Chef Carlo made his introductions before the meal started, clearly a confident Chef who wanted to show us something special. What made the evening particularly interesting is that he was excited about the menu and the dishes we were going to be experiencing. This was going to be a gluten-free menu, which gave him an interesting challenge. I was initially a little hesitant, as in my experience gluten free tends to not have a great deal of flavour, however, after the first course of creamy foie gras profiteroles I was put completely at ease.

Boca

The main event

The dinner was a sharing style, with lots of small dishes we could plate up ourselves. Meaning each person could pick and choose the dishes that appealed the most, and there were so many intriguing morsels to select. We started with lentil breads with spicy aubergine dips, meaty prawns and ridiculously tasty olives. If there was a particularly popular dish then more was brought out! We were given a choice from a red or white wine; the red was a full-bodied Torres from 2015, complimenting the meat and heady truffle flavours that ran as a theme through many of the dishes.

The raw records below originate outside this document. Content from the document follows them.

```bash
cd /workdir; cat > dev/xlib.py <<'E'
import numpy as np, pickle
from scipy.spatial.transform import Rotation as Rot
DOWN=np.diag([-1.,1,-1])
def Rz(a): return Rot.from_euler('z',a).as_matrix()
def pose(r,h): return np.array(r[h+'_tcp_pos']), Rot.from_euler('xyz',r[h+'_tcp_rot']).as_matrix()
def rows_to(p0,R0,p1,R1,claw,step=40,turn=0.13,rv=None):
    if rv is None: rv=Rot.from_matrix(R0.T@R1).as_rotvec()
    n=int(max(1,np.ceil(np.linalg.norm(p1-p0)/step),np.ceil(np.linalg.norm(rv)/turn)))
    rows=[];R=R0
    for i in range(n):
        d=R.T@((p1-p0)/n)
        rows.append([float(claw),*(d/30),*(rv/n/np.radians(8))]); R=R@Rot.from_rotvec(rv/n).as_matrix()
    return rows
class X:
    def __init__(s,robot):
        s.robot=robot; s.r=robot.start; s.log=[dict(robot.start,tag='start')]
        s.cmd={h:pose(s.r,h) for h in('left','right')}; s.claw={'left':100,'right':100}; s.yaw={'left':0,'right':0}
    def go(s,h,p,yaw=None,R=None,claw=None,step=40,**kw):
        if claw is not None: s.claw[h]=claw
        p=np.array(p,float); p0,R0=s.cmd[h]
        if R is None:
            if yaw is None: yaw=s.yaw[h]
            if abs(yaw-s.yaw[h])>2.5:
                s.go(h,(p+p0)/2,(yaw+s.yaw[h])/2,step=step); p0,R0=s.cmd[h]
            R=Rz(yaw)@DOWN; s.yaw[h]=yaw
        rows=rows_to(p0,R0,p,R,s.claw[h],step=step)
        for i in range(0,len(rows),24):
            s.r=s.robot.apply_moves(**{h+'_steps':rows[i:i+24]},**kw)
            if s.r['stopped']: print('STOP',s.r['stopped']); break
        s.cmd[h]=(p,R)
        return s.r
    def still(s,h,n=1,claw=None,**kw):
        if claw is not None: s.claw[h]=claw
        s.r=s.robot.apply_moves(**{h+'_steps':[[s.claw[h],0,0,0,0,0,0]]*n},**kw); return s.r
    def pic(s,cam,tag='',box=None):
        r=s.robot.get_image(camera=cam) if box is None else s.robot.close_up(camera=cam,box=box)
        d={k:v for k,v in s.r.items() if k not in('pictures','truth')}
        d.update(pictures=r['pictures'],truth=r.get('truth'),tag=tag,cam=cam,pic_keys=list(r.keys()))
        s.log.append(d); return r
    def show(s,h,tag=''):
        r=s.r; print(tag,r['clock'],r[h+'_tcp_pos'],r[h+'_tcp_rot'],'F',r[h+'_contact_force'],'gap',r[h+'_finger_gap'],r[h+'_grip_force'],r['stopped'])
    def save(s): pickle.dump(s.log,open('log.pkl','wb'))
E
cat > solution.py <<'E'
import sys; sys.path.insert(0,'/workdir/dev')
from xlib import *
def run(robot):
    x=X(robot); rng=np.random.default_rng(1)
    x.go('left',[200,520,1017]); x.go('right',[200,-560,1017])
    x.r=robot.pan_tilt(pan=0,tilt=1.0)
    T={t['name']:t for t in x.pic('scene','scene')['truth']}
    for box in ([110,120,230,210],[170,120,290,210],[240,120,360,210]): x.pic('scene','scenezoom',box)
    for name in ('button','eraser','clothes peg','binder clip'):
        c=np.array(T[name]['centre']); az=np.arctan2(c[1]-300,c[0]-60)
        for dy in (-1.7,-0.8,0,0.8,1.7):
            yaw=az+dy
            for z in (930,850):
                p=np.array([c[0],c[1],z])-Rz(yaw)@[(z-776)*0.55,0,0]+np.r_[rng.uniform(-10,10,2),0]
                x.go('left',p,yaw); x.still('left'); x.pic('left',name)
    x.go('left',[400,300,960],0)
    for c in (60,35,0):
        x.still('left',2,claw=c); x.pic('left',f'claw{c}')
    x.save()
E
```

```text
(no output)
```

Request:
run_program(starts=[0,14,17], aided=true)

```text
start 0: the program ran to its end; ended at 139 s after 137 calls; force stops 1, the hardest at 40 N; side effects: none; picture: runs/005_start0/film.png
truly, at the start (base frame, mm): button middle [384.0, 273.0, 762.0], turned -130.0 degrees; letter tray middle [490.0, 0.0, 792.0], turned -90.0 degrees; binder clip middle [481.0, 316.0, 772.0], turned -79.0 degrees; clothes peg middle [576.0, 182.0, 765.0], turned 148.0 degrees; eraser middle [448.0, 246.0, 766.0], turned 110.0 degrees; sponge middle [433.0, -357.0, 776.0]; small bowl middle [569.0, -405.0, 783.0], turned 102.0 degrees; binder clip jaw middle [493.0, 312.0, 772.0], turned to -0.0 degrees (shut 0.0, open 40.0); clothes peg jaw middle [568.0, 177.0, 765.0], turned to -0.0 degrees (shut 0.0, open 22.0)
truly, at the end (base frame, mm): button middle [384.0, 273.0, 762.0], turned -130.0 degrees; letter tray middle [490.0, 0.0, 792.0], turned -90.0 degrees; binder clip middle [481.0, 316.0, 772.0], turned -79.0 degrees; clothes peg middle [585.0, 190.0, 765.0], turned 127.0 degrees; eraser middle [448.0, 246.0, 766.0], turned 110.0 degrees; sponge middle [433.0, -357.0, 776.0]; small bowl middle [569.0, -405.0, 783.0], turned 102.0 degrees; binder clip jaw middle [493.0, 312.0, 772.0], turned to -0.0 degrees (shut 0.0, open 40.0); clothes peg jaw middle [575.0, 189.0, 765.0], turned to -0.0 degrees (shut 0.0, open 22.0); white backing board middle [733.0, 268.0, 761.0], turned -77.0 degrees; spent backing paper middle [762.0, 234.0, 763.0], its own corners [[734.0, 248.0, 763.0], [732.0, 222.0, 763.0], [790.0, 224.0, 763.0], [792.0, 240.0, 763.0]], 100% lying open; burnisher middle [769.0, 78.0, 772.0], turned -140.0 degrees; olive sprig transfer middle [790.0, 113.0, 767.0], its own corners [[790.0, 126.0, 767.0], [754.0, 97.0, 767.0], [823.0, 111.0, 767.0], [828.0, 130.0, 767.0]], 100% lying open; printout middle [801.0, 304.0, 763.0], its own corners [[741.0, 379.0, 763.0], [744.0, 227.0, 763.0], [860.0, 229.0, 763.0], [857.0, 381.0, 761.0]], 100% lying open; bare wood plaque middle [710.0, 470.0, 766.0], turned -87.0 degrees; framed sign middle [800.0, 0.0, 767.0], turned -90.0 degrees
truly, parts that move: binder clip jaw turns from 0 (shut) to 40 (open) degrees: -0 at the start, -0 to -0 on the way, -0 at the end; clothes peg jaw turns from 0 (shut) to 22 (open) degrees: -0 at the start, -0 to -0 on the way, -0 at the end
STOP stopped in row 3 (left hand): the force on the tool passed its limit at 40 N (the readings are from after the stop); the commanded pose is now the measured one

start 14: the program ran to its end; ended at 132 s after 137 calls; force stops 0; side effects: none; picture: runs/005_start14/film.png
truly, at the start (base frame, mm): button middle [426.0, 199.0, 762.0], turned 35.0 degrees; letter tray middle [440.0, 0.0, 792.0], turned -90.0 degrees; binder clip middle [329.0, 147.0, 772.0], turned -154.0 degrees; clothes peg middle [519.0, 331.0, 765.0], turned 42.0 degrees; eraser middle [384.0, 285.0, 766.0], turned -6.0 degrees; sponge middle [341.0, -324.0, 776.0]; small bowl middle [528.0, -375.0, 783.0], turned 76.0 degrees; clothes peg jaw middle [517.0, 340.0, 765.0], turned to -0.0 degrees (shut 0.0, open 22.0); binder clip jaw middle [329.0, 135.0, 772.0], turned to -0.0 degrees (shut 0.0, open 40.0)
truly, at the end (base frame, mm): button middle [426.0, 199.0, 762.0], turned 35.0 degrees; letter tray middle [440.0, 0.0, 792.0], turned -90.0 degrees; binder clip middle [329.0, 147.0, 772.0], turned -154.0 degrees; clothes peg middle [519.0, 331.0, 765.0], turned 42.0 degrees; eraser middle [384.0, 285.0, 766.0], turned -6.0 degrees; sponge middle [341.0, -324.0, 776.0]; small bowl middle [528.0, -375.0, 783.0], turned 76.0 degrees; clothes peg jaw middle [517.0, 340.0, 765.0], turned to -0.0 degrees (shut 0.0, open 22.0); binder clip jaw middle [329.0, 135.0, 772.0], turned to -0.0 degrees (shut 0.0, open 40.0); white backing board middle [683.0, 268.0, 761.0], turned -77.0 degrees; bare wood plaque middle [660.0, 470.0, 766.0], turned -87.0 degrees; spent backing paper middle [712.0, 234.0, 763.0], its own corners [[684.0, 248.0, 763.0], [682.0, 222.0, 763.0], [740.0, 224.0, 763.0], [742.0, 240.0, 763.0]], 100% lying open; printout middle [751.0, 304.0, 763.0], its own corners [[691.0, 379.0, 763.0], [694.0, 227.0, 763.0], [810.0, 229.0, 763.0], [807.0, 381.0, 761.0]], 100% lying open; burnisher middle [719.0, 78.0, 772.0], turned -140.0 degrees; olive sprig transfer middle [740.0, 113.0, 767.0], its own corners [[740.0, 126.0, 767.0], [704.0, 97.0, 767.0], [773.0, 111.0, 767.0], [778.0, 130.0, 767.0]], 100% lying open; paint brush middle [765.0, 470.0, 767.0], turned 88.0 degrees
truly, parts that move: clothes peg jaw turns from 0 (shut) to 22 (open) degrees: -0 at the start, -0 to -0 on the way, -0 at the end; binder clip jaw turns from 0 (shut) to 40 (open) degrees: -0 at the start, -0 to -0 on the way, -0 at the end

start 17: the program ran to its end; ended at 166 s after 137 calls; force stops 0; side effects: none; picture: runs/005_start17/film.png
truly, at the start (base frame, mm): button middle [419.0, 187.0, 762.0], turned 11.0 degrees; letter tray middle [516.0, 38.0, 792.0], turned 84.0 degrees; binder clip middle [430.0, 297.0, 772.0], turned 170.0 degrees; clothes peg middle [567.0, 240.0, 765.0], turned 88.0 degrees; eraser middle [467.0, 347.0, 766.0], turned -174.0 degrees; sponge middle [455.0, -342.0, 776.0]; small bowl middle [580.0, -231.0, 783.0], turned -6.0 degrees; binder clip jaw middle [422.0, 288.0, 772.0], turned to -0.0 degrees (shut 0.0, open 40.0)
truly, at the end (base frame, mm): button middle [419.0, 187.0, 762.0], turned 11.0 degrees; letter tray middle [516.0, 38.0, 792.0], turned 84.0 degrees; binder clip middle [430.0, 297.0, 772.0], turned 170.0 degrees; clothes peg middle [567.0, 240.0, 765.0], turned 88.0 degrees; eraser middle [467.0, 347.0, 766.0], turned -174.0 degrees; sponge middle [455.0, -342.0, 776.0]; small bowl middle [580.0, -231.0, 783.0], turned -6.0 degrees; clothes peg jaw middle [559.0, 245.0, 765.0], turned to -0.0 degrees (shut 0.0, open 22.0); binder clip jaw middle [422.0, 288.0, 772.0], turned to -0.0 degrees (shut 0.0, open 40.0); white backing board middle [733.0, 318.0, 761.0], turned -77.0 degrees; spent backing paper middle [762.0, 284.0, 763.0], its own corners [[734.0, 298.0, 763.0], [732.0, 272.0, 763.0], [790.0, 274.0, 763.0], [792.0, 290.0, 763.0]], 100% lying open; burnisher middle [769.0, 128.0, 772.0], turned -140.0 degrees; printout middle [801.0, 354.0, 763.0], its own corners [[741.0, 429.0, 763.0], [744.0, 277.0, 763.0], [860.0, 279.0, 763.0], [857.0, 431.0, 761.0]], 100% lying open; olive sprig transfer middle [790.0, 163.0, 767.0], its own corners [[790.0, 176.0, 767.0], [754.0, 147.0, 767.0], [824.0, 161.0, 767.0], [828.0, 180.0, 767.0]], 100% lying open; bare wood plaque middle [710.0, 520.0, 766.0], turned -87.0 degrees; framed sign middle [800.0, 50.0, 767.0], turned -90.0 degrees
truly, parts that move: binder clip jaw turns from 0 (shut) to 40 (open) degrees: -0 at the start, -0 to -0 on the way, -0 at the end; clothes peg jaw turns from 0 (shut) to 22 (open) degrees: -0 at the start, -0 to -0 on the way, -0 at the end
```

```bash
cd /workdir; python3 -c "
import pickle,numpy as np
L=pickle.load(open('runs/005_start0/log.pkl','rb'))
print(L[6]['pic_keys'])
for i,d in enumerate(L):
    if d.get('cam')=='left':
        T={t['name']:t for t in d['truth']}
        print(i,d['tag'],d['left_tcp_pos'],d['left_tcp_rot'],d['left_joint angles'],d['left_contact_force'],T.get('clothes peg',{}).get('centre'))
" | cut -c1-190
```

We moved from the light starters to a moreish pizza with thick slices of Italian smoked cheese, Chef Carlo then shaved thin slices of black truffle directly onto the pizza. Absolutely delicious! A rather unusual dish, which caught my attention, was the cauliflower course. A number of different types of cauliflower, served with a hazelnut puree with truffle oil, a perfect combination of earthy flavours and crunchy textures. To follow there were steaming bowls of clams with wild rice, sticky short ribs and delicate sliders.

All in all, we felt very well taken care of. The food was a constant source of wonder and delight, the wine was free flowing…maybe just a little too free flowing, I think the shots of tequila and vodka may have been slightly excessive.

However, BOCA thoroughly outdid themselves and it was most definitely an evening to remember. Chef Carlo was charming and clearly took pride in the food he was serving and every single person at that table left with a smile on their face and a spring in their step!


Don’t miss: In Review: An elegant touch of spring at Vesna (Slavic food)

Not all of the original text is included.